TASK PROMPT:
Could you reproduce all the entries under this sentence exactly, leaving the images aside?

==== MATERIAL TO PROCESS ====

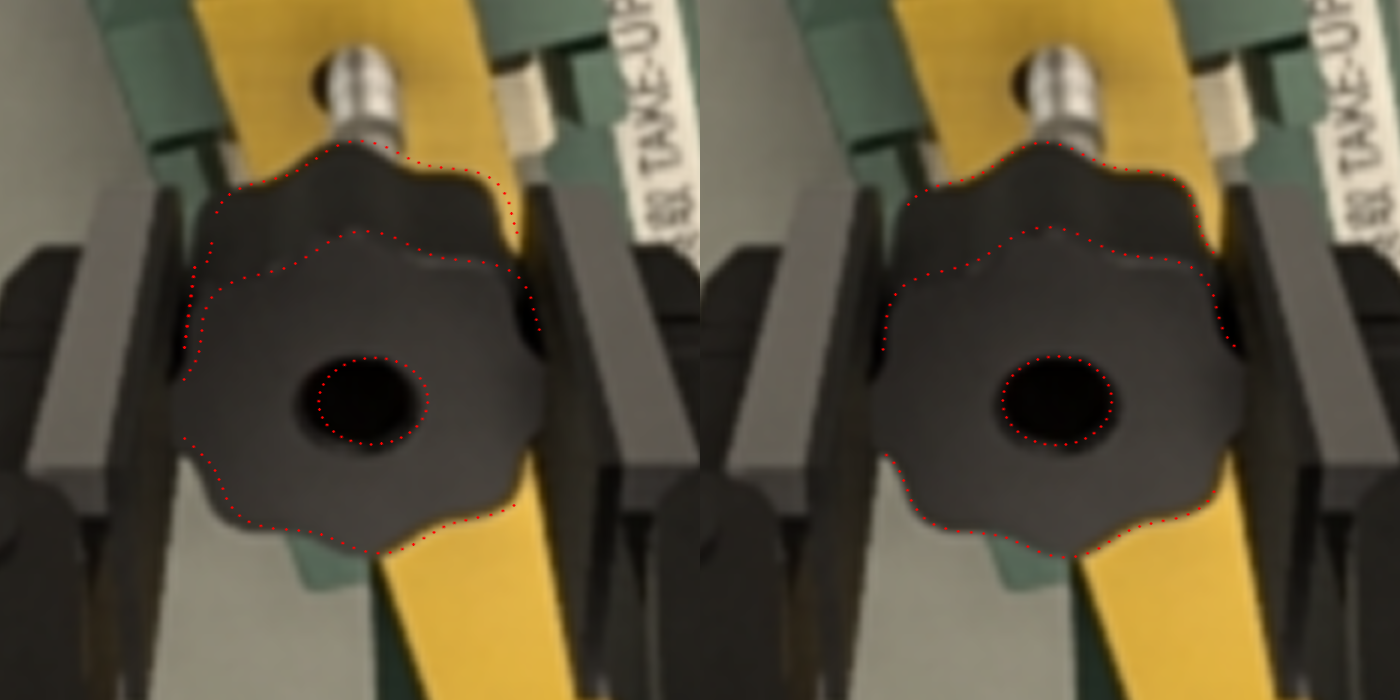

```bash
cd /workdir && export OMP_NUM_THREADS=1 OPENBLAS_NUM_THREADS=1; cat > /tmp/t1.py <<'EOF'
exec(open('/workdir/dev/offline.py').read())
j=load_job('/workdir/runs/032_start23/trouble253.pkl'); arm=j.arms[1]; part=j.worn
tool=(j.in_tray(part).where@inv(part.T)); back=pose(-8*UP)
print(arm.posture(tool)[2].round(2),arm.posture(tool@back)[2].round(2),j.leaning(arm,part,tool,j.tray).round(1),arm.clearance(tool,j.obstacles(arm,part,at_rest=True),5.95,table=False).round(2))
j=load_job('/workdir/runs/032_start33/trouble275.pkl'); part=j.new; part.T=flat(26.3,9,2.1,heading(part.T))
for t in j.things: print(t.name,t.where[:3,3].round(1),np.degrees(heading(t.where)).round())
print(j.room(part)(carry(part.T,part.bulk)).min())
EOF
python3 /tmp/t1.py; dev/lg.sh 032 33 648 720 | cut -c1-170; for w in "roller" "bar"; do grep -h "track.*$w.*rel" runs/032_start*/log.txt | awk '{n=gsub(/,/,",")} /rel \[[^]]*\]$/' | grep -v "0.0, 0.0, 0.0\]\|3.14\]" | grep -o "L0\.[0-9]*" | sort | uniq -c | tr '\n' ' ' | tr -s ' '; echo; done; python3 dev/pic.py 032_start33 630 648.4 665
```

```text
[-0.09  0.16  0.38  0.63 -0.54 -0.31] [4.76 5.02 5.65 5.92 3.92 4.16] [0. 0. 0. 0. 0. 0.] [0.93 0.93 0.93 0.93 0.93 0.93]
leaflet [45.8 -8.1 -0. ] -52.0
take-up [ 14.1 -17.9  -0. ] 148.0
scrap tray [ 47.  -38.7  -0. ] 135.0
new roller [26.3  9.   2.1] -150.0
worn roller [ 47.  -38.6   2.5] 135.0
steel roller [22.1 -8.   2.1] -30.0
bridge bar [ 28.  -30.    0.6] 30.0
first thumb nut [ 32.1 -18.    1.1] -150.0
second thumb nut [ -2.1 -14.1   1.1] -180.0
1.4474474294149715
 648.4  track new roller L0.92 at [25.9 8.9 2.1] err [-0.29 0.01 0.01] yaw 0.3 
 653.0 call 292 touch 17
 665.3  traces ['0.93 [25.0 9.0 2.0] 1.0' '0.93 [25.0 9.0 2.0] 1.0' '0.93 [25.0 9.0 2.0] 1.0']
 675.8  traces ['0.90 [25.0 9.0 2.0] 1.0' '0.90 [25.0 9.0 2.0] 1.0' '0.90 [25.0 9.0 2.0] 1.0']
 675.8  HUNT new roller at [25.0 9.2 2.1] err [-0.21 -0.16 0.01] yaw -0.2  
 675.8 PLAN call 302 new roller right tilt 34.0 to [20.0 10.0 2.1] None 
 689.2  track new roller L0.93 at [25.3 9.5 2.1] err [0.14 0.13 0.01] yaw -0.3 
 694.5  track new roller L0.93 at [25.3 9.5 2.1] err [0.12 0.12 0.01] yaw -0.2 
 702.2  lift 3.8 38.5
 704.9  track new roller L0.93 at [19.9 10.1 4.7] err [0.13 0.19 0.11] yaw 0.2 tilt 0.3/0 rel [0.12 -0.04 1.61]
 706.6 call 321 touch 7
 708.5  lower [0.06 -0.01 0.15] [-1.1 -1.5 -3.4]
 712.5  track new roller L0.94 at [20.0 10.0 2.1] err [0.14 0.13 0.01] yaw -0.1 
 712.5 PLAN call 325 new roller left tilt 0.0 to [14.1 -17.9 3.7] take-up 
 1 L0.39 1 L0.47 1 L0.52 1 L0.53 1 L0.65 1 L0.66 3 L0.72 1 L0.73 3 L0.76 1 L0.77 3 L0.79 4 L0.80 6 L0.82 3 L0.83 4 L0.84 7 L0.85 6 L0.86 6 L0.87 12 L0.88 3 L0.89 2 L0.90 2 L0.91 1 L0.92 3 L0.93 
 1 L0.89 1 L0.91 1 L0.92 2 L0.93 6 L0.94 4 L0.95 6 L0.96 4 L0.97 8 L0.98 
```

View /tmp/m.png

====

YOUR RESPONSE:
```bash
cd /workdir && export OMP_NUM_THREADS=1 OPENBLAS_NUM_THREADS=1; cat > /tmp/t1.py <<'EOF'
exec(open('/workdir/dev/offline.py').read())
j=load_job('/workdir/runs/032_start23/trouble253.pkl'); arm=j.arms[1]; part=j.worn
tool=(j.in_tray(part).where@inv(part.T)); back=pose(-8*UP)
print(arm.posture(tool)[2].round(2),arm.posture(tool@back)[2].round(2),j.leaning(arm,part,tool,j.tray).round(1),arm.clearance(tool,j.obstacles(arm,part,at_rest=True),5.95,table=False).round(2))
j=load_job('/workdir/runs/032_start33/trouble275.pkl'); part=j.new; part.T=flat(26.3,9,2.1,heading(part.T))
for t in j.things: print(t.name,t.where[:3,3].round(1),np.degrees(heading(t.where)).round())
print(j.room(part)(carry(part.T,part.bulk)).min())
EOF
python3 /tmp/t1.py; dev/lg.sh 032 33 648 720 | cut -c1-170; for w in "roller" "bar"; do grep -h "track.*$w.*rel" runs/032_start*/log.txt | awk '{n=gsub(/,/,",")} /rel \[[^]]*\]$/' | grep -v "0.0, 0.0, 0.0\]\|3.14\]" | grep -o "L0\.[0-9]*" | sort | uniq -c | tr '\n' ' ' | tr -s ' '; echo; done; python3 dev/pic.py 032_start33 630 648.4 665
```

```text
[-0.09  0.16  0.38  0.63 -0.54 -0.31] [4.76 5.02 5.65 5.92 3.92 4.16] [0. 0. 0. 0. 0. 0.] [0.93 0.93 0.93 0.93 0.93 0.93]
leaflet [45.8 -8.1 -0. ] -52.0
take-up [ 14.1 -17.9  -0. ] 148.0
scrap tray [ 47.  -38.7  -0. ] 135.0
new roller [26.3  9.   2.1] -150.0
worn roller [ 47.  -38.6   2.5] 135.0
steel roller [22.1 -8.   2.1] -30.0
bridge bar [ 28.  -30.    0.6] 30.0
first thumb nut [ 32.1 -18.    1.1] -150.0
second thumb nut [ -2.1 -14.1   1.1] -180.0
1.4474474294149715
 648.4  track new roller L0.92 at [25.9 8.9 2.1] err [-0.29 0.01 0.01] yaw 0.3 
 653.0 call 292 touch 17
 665.3  traces ['0.93 [25.0 9.0 2.0] 1.0' '0.93 [25.0 9.0 2.0] 1.0' '0.93 [25.0 9.0 2.0] 1.0']
 675.8  traces ['0.90 [25.0 9.0 2.0] 1.0' '0.90 [25.0 9.0 2.0] 1.0' '0.90 [25.0 9.0 2.0] 1.0']
 675.8  HUNT new roller at [25.0 9.2 2.1] err [-0.21 -0.16 0.01] yaw -0.2  
 675.8 PLAN call 302 new roller right tilt 34.0 to [20.0 10.0 2.1] None 
 689.2  track new roller L0.93 at [25.3 9.5 2.1] err [0.14 0.13 0.01] yaw -0.3 
 694.5  track new roller L0.93 at [25.3 9.5 2.1] err [0.12 0.12 0.01] yaw -0.2 
 702.2  lift 3.8 38.5
 704.9  track new roller L0.93 at [19.9 10.1 4.7] err [0.13 0.19 0.11] yaw 0.2 tilt 0.3/0 rel [0.12 -0.04 1.61]
 706.6 call 321 touch 7
 708.5  lower [0.06 -0.01 0.15] [-1.1 -1.5 -3.4]
 712.5  track new roller L0.94 at [20.0 10.0 2.1] err [0.14 0.13 0.01] yaw -0.1 
 712.5 PLAN call 325 new roller left tilt 0.0 to [14.1 -17.9 3.7] take-up 
 1 L0.39 1 L0.47 1 L0.52 1 L0.53 1 L0.65 1 L0.66 3 L0.72 1 L0.73 3 L0.76 1 L0.77 3 L0.79 4 L0.80 6 L0.82 3 L0.83 4 L0.84 7 L0.85 6 L0.86 6 L0.87 12 L0.88 3 L0.89 2 L0.90 2 L0.91 1 L0.92 3 L0.93 
 1 L0.89 1 L0.91 1 L0.92 2 L0.93 6 L0.94 4 L0.95 6 L0.96 4 L0.97 8 L0.98 
```

View /tmp/m.png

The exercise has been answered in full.